Torque (cN · M) Example 1 8.07 ± .64 Comparative Example 2 6.37 ± .85

The present invention made as described above is increased compared to the implantation of the graft without coating the bone bonding force by implanting the metal graft coated with the bioactive glass using the bioactive glass having the appropriate bioabsorbability and low temperature sintering characteristics And bone tissue is generated around the implant to ensure a firm fixation. In addition, the coating process is very inexpensive and simple compared to other coating processes, providing a very advantageous effect on production.

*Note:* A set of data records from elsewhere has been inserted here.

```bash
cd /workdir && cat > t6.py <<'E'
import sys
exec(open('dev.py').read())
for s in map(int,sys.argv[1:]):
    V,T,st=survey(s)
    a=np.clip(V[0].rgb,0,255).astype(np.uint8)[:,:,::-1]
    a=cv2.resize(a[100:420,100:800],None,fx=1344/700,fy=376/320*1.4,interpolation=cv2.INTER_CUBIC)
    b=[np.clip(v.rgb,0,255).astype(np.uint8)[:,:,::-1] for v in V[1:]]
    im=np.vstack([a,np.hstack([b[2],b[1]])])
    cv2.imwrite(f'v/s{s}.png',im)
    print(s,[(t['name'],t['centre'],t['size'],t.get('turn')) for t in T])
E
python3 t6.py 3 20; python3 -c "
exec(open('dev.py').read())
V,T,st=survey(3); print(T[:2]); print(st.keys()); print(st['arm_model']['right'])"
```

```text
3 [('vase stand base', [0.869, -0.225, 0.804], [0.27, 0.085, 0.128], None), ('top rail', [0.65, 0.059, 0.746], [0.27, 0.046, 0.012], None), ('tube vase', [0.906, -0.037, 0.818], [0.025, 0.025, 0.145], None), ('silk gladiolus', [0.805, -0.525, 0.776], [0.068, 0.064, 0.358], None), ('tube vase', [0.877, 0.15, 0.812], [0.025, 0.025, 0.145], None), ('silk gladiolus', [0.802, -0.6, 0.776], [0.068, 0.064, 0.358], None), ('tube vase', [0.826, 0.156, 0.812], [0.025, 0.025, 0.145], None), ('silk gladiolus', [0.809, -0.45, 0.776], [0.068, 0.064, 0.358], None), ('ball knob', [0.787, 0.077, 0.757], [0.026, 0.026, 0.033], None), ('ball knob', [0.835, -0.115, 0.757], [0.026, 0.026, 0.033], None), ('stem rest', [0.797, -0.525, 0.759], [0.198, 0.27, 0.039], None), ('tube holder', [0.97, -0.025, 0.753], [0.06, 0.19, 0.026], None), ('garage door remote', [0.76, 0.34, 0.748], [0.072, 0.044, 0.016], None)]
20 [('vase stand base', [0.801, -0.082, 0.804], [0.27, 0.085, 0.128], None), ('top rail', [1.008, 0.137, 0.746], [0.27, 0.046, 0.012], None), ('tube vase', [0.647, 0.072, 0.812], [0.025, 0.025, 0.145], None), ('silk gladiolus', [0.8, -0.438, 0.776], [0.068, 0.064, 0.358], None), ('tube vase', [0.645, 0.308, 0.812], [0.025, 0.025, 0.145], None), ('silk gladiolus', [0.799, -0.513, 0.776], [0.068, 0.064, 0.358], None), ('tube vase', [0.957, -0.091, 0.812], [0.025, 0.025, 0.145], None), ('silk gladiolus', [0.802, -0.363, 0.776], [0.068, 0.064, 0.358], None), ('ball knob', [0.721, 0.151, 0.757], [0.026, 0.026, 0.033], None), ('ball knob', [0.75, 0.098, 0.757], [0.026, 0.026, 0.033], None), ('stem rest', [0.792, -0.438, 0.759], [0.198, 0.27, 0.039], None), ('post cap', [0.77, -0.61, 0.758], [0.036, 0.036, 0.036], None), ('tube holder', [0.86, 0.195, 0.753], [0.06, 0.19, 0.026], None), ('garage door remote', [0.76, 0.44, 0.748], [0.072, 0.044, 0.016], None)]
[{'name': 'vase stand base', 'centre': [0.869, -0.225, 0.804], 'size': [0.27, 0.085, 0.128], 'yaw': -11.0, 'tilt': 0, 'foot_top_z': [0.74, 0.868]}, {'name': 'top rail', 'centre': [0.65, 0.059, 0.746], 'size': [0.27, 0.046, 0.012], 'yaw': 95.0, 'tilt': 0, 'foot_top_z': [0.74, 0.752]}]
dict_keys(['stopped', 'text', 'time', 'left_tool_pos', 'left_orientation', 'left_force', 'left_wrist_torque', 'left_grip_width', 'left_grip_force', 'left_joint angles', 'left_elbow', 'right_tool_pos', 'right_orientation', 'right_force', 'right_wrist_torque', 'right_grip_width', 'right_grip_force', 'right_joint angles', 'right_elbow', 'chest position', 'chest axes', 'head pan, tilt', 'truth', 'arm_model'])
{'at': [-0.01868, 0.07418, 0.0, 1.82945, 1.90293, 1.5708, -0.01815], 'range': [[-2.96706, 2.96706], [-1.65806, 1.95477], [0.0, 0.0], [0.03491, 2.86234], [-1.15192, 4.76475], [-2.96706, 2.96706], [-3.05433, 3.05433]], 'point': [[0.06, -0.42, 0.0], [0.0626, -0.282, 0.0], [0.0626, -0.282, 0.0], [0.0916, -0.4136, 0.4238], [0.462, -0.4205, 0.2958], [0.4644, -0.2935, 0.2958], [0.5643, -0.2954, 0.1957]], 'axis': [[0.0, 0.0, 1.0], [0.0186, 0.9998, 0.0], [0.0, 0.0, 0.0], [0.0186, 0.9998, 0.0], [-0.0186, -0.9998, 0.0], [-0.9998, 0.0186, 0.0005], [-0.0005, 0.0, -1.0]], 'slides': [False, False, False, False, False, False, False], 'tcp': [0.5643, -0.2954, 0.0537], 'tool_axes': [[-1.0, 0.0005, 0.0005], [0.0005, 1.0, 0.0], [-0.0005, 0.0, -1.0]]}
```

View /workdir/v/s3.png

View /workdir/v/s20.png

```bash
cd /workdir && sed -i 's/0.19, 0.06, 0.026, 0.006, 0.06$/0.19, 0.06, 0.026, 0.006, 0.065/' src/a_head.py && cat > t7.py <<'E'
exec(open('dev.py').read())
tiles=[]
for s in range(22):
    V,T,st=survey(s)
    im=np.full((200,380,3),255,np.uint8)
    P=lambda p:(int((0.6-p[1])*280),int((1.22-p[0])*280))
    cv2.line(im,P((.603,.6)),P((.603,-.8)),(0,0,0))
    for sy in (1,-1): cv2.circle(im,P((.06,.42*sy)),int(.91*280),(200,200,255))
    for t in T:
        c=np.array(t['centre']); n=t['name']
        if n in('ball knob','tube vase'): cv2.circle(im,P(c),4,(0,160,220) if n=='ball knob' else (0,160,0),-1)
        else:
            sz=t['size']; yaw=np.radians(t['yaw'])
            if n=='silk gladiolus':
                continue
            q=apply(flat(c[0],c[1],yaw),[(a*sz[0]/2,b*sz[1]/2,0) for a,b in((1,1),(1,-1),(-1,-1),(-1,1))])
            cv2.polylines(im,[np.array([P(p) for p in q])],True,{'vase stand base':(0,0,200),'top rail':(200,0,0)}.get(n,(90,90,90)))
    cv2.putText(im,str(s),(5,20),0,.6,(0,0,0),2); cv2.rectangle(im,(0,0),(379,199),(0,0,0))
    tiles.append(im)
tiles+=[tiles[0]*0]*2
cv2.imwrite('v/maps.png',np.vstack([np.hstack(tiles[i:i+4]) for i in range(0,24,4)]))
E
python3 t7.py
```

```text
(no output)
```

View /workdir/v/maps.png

In the above, the present invention has been illustrated and described with reference to specific preferred embodiments, but the present invention is not limited to the above-described embodiments and the general knowledge in the technical field to which the present invention pertains without departing from the spirit of the present invention. Various changes and modifications will be made by those who possess.

Claims (8)

Biologically active ceramics comprising calcium oxide, silica, and borate. The method of claim 1, wherein the calcium oxide, silica, and borate are in a molar ratio of 40 to 49% calcium oxide (CaO), 40 to 49% silica (SiO ₂ ), and ₂ to 20% B ₂ O ₃ , respectively. Bioactive ceramic, characterized in that. A metal implant was used to prepare a slurry containing powders of bioactive ceramics each composed of 40 to 49% calcium oxide (CaO), 40 to 49% silica (SiO ₂ ), and ₂ to 20% B ₂ O _3. A bioactive ceramic coated metal implant, characterized in that it is produced by sintering after coating on a substrate. 4. The bioactive ceramic coated metal implant according to claim 3, wherein the sintering treatment is performed at 700 to 950 캜. Dissolving the polymer binder in an aqueous or organic solvent to obtain a solution; Powders of bioactive ceramics composed of calcium oxide (CaO): 40 to 49%, silica (SiO ₂ ): 40 to 49%, and B ₂ O ₃ : 2 to 20% in molar ratios were added to the solution and stirred. Preparing a slurry; Coating the slurry on a metal implant substrate to obtain a coating; And drying the coating to heat treatment to burn the polymer binder and to sinter and crystallize the remaining bioactive ceramic. The method of claim 5, wherein the metal implant is made of at least one material selected from the group consisting of titanium, titanium alloys, cobalt-chromium alloys, and stainless steel. The method of claim 5, wherein the organic solvent is at least one selected from alcohol, toluene, heptane (isoptane), isopropyl alcohol, acetone, the polymer binder is a vinyl (Vinyl) polymer, ethyl cellulose (EthylCellulose, EC) , Graft metal coated with bioactive ceramics using at least one material selected from the group consisting of polymethyl methacrylate (PMM), polyvinyl butiral (PVB), epoxy, and resin Method of making sieves. 6. The method of claim 5, wherein the slurry of the bioactive ceramic is mixed with 30 to 100% by weight of the slurry containing the polymer binder.